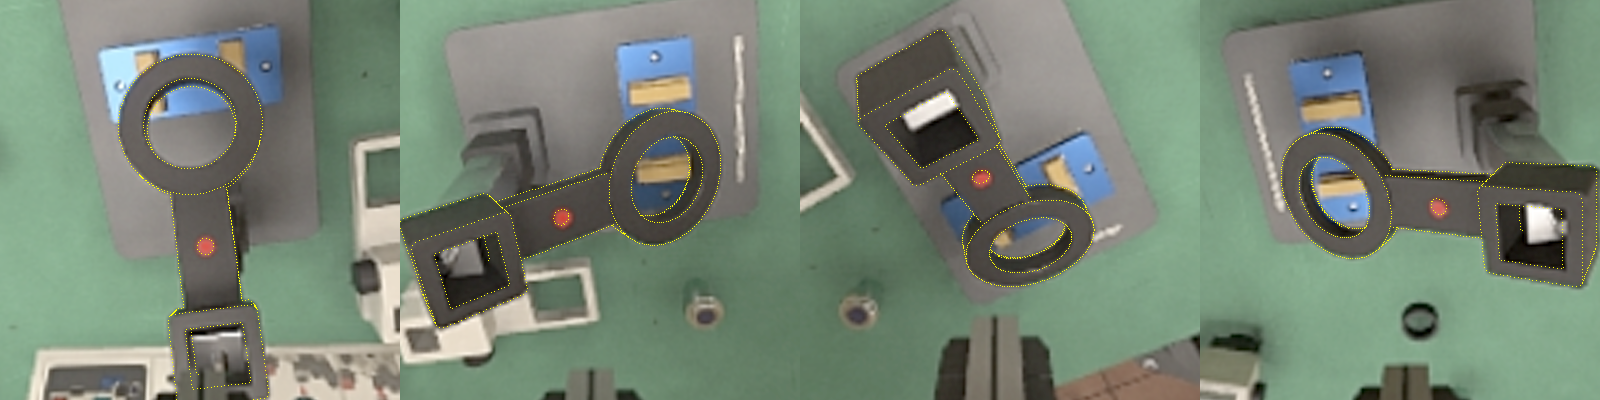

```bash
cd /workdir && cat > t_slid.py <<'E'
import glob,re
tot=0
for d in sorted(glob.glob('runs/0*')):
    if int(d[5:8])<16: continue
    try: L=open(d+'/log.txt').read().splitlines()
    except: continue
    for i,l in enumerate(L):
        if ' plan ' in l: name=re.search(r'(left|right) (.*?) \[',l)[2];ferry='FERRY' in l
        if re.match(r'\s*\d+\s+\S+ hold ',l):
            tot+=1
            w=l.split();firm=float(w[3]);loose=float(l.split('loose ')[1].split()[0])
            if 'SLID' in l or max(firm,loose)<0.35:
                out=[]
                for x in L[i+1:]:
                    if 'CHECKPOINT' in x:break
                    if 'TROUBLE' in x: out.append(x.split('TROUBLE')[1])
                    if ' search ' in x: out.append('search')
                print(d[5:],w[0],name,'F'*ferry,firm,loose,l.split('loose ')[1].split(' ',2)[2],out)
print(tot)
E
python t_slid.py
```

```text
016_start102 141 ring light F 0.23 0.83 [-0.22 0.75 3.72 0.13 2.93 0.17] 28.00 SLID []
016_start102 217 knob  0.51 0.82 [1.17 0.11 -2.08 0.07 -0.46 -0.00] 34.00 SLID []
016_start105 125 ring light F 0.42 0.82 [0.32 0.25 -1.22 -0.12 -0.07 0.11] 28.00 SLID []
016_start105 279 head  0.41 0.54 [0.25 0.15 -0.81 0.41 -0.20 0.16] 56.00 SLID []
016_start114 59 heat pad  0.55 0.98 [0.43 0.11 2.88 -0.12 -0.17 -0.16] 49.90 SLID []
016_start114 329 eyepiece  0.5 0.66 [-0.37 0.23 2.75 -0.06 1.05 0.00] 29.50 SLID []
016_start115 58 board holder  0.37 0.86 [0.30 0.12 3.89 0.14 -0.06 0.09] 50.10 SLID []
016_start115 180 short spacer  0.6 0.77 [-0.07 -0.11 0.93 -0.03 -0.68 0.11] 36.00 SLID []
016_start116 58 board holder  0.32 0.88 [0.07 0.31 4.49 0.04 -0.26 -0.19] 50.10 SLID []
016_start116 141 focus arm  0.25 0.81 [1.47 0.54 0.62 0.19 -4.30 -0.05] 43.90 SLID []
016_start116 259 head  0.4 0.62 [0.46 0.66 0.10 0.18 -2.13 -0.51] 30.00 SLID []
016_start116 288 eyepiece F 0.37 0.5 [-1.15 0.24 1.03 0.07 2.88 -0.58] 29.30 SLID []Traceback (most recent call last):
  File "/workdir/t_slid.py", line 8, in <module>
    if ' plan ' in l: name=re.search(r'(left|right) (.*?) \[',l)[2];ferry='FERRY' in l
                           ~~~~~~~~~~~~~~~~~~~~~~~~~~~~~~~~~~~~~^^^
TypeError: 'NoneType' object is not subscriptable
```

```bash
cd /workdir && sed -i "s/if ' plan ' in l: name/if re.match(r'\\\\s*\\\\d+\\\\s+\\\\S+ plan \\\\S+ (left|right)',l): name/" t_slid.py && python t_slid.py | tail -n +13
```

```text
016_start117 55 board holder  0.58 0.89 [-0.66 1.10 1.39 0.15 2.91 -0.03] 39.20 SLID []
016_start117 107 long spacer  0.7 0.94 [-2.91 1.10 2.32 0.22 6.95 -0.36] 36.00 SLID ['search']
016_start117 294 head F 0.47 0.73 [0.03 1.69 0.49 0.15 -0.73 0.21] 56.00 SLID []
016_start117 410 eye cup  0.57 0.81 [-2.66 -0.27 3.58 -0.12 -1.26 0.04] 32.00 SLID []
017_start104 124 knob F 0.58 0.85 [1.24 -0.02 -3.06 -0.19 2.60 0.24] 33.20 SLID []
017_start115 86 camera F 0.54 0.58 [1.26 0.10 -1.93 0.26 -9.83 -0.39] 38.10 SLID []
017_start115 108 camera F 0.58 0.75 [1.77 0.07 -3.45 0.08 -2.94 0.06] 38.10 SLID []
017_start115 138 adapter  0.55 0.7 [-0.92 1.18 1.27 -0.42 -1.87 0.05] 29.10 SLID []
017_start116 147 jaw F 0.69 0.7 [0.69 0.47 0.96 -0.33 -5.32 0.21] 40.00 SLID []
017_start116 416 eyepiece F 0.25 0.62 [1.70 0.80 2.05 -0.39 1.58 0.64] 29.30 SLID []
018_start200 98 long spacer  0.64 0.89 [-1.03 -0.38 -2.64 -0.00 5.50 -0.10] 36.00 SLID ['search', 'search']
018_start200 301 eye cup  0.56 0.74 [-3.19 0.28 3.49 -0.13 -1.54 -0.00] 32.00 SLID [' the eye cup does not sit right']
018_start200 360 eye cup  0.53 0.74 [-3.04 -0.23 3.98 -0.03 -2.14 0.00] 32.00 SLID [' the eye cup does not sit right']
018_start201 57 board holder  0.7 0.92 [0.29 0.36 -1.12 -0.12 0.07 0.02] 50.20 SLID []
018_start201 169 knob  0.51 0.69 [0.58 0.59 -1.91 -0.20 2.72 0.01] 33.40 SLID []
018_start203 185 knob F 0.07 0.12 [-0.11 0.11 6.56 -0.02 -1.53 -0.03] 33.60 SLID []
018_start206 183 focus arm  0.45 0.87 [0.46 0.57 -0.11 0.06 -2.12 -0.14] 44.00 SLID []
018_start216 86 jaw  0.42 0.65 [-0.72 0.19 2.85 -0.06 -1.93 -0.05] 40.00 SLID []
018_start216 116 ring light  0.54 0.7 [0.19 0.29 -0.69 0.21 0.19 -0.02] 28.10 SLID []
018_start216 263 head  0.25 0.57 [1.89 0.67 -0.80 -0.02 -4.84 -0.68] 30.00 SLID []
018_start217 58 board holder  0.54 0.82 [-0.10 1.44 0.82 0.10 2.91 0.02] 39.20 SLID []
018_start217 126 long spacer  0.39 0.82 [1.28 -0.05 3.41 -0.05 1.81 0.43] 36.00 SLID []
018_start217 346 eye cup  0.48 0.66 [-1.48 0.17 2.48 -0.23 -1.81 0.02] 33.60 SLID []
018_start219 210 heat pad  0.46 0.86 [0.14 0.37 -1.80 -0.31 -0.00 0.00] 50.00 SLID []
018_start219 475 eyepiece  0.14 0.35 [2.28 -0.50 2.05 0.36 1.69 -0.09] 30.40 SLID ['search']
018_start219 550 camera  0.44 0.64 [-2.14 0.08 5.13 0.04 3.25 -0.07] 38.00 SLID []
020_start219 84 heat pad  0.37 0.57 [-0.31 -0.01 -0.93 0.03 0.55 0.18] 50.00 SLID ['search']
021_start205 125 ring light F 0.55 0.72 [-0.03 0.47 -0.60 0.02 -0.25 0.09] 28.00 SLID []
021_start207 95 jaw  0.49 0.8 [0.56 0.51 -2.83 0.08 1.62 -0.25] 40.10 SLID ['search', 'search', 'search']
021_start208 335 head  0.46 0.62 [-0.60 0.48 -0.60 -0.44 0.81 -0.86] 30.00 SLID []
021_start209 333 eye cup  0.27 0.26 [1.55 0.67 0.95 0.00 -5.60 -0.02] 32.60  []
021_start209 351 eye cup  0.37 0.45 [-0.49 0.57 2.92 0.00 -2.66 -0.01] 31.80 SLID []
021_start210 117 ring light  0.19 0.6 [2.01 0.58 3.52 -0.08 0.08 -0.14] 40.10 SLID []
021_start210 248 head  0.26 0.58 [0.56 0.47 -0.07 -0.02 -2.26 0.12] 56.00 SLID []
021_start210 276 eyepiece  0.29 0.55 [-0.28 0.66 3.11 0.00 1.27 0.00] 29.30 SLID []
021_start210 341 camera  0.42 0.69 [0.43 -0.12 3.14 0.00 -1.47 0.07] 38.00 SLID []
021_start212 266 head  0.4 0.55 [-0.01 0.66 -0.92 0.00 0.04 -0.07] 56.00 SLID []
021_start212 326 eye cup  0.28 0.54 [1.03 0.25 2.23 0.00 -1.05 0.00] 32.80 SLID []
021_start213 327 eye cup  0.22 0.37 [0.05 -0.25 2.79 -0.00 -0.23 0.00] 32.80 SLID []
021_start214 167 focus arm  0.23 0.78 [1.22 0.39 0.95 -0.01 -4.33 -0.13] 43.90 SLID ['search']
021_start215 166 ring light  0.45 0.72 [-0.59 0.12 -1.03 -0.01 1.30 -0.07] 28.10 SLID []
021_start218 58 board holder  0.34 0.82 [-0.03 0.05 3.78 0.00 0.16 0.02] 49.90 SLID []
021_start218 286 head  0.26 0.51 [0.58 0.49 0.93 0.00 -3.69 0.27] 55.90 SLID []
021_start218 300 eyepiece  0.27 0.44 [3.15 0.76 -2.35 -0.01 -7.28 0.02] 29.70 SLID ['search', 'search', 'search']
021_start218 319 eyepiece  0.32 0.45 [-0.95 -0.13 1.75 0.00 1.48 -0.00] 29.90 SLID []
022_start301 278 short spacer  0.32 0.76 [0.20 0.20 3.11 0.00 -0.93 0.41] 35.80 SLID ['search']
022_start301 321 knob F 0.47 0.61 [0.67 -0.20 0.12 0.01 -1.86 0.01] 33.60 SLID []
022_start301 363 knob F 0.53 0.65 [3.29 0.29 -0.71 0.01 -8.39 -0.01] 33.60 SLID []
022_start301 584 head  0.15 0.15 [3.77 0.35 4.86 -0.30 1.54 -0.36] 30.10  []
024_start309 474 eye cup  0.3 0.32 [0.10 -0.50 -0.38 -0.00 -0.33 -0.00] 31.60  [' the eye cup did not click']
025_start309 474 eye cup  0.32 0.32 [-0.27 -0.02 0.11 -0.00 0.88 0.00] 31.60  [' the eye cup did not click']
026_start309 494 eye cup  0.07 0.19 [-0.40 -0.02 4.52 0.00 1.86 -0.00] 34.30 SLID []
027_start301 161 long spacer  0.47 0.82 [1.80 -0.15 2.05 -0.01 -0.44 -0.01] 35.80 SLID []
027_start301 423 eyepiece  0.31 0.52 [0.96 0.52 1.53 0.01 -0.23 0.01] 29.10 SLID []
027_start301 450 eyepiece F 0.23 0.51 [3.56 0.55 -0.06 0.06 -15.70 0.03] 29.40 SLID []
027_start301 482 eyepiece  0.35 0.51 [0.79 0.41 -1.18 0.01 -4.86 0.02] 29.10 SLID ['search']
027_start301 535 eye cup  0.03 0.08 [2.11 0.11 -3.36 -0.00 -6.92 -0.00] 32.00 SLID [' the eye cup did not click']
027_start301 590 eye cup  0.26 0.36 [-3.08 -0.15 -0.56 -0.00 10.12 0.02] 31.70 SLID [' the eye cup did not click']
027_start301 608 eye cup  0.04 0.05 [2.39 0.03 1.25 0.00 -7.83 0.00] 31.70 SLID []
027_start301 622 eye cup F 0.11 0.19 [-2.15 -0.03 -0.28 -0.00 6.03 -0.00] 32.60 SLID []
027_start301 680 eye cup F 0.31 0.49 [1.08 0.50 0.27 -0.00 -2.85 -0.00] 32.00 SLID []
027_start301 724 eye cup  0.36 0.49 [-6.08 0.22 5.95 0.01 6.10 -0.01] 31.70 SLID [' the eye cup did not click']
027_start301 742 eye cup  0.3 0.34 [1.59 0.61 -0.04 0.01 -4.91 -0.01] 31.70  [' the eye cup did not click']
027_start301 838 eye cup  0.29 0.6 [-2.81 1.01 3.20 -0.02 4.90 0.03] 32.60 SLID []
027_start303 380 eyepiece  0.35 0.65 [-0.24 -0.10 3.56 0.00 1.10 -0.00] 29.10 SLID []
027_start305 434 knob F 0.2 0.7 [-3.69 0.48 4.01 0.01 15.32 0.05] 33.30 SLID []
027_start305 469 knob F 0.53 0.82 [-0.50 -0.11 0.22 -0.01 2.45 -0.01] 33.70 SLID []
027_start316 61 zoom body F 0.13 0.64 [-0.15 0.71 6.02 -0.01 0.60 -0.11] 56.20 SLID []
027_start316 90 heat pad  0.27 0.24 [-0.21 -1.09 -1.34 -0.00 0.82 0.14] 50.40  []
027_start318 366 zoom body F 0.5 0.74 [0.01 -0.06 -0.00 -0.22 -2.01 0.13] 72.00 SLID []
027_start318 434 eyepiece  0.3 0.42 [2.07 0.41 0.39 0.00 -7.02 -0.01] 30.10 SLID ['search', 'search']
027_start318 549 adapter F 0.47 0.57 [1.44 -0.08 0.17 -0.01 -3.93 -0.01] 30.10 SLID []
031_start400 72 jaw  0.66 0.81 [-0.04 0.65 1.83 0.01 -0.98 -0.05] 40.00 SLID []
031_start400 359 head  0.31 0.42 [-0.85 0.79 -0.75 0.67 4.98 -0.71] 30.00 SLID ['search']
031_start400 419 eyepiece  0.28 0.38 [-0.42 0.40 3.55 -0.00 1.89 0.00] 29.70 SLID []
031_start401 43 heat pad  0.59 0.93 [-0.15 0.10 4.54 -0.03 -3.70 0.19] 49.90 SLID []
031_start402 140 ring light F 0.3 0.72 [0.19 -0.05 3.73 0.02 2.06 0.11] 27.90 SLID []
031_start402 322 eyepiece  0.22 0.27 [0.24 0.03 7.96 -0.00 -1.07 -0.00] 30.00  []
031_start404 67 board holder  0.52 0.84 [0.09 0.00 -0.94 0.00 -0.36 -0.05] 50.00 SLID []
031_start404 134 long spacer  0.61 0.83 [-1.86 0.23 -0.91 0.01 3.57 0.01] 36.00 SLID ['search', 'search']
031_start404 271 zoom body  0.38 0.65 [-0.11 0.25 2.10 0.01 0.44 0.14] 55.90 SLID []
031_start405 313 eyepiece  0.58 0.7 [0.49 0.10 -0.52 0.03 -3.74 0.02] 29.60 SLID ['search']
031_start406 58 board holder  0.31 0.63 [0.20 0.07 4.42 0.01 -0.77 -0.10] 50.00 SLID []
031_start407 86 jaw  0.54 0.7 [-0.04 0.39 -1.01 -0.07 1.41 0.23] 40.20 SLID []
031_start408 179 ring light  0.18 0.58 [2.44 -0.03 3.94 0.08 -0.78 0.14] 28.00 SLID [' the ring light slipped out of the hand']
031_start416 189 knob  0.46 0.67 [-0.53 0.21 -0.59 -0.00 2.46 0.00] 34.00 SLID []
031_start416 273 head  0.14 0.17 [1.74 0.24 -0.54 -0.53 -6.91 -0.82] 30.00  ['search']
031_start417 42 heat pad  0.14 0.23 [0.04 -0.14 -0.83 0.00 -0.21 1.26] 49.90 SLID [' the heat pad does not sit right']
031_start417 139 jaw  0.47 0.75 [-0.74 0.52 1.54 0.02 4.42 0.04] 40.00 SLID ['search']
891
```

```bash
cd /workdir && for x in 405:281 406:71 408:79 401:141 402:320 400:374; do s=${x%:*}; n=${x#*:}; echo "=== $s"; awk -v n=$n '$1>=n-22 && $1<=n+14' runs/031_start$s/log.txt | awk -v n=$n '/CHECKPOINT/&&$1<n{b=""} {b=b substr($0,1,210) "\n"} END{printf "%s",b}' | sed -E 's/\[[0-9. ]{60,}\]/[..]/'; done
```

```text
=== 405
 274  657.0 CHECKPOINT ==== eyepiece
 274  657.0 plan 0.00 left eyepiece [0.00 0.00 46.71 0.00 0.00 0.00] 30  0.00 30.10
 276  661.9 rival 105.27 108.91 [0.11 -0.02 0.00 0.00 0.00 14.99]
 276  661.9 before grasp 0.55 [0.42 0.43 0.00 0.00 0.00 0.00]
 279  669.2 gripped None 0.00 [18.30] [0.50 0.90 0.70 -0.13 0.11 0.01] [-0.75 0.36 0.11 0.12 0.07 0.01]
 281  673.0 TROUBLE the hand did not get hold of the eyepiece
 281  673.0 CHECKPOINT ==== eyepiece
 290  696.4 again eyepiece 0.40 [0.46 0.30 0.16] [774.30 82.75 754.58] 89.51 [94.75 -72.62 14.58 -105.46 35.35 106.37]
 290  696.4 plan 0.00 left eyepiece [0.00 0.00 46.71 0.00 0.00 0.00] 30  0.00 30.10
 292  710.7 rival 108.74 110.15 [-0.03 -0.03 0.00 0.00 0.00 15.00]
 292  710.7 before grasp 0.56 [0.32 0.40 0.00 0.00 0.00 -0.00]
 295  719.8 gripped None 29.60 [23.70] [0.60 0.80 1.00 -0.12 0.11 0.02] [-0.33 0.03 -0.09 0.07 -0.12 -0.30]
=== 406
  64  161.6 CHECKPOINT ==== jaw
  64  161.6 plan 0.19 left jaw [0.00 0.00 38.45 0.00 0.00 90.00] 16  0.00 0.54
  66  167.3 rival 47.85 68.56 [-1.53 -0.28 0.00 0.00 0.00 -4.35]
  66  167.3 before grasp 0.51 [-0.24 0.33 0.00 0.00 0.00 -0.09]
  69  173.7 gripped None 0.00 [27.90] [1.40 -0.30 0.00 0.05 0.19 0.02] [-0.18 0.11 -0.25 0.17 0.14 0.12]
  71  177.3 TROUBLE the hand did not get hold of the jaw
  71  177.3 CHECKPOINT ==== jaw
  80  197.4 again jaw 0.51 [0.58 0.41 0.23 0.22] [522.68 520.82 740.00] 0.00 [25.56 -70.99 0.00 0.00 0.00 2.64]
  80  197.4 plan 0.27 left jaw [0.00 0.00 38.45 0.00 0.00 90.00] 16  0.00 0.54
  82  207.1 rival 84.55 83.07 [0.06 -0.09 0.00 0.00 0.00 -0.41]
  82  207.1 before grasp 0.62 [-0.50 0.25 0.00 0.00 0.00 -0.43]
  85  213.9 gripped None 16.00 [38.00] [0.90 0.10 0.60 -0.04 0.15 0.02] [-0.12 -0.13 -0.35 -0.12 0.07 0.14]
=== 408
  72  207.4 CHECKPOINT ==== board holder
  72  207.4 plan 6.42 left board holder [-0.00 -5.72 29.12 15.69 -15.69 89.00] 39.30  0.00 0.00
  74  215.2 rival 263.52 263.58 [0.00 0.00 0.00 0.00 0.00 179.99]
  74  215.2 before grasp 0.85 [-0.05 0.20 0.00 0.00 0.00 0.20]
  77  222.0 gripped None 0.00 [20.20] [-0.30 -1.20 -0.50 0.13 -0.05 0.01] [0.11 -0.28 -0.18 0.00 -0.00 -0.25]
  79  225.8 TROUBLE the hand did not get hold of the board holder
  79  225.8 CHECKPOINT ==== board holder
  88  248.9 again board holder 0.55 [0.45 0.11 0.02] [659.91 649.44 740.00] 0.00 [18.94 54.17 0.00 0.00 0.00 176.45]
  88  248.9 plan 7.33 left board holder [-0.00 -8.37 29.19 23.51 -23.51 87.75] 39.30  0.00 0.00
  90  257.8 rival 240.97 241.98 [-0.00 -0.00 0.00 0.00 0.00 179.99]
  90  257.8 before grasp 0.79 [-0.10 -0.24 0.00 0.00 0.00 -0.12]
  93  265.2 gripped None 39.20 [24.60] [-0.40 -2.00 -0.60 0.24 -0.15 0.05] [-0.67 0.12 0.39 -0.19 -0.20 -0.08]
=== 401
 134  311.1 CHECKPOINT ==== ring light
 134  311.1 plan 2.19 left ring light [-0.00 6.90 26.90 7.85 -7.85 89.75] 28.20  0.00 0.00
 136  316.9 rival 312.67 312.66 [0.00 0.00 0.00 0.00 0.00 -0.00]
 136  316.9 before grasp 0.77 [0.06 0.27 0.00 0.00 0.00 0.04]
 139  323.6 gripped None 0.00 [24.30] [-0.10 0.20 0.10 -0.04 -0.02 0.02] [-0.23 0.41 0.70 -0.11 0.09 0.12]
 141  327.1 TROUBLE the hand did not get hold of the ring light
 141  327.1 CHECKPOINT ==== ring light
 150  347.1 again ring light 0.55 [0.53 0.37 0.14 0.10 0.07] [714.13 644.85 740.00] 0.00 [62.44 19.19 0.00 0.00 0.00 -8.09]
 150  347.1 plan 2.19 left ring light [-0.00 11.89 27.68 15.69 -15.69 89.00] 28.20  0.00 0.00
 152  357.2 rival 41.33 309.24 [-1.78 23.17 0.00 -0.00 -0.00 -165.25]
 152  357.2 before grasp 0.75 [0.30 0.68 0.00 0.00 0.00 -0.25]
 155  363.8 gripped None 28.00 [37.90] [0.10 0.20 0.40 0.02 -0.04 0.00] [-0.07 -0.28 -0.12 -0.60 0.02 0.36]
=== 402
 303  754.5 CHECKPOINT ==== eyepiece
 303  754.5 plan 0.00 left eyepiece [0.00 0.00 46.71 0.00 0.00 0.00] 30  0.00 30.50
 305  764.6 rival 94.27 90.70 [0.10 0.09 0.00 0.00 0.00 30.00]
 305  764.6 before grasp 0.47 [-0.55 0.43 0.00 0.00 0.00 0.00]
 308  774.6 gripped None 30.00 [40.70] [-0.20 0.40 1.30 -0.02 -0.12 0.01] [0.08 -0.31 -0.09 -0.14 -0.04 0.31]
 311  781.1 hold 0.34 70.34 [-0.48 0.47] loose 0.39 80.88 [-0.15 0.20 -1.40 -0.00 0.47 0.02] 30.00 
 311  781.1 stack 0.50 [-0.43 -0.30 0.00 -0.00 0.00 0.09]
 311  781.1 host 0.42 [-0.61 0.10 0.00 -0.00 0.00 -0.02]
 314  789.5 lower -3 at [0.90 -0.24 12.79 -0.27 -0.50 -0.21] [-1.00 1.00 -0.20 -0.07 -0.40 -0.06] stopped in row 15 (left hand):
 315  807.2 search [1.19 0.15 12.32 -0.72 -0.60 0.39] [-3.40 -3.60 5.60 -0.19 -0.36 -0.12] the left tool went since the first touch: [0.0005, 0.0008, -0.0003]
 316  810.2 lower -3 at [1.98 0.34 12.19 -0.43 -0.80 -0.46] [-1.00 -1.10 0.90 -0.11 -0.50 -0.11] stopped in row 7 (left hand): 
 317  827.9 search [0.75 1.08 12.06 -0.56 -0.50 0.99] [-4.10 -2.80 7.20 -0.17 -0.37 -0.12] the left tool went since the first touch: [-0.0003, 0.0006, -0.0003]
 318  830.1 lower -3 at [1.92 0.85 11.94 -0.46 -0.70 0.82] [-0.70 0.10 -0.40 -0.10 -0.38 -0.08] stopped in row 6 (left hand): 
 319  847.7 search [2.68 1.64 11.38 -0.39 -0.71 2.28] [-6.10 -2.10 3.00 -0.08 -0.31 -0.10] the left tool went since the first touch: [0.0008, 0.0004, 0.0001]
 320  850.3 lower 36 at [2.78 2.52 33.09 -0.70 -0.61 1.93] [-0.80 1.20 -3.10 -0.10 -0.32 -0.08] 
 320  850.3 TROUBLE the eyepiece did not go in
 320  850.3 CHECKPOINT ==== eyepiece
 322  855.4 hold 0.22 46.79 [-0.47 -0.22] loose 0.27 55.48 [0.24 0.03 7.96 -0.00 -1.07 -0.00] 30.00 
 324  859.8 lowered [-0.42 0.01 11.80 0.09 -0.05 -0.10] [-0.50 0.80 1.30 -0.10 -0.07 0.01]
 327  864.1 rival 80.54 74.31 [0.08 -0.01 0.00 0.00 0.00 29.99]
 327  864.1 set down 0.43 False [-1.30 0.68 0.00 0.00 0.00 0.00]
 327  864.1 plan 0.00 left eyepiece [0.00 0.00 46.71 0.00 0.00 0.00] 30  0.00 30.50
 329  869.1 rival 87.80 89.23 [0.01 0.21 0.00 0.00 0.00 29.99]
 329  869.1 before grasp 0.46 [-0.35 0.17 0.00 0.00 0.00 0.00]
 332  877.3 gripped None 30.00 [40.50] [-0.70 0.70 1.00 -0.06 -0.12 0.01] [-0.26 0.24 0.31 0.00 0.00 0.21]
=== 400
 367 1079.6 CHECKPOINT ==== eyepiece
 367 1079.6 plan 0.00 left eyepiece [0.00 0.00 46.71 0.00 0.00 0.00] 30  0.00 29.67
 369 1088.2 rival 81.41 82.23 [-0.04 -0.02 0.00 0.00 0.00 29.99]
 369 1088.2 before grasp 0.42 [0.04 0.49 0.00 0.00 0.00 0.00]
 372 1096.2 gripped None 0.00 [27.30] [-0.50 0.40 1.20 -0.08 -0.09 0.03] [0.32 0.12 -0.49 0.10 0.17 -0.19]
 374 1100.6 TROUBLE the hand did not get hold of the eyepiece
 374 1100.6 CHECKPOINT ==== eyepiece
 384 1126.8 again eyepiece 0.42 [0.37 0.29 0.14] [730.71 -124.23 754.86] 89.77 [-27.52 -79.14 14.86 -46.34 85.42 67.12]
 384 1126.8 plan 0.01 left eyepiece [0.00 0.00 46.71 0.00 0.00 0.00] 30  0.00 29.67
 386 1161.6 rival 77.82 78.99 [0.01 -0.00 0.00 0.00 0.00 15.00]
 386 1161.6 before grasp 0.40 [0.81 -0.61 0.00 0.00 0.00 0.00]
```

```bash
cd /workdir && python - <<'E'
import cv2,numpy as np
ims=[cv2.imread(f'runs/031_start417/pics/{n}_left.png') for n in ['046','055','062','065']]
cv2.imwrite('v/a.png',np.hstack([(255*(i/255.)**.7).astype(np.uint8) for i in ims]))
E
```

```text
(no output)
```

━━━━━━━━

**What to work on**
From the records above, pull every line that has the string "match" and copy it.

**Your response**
        if re.match(r'\s*\d+\s+\S+ hold ',l):
cd /workdir && sed -i "s/if ' plan ' in l: name/if re.match(r'\\\\s*\\\\d+\\\\s+\\\\S+ plan \\\\S+ (left|right)',l): name/" t_slid.py && python t_slid.py | tail -n +13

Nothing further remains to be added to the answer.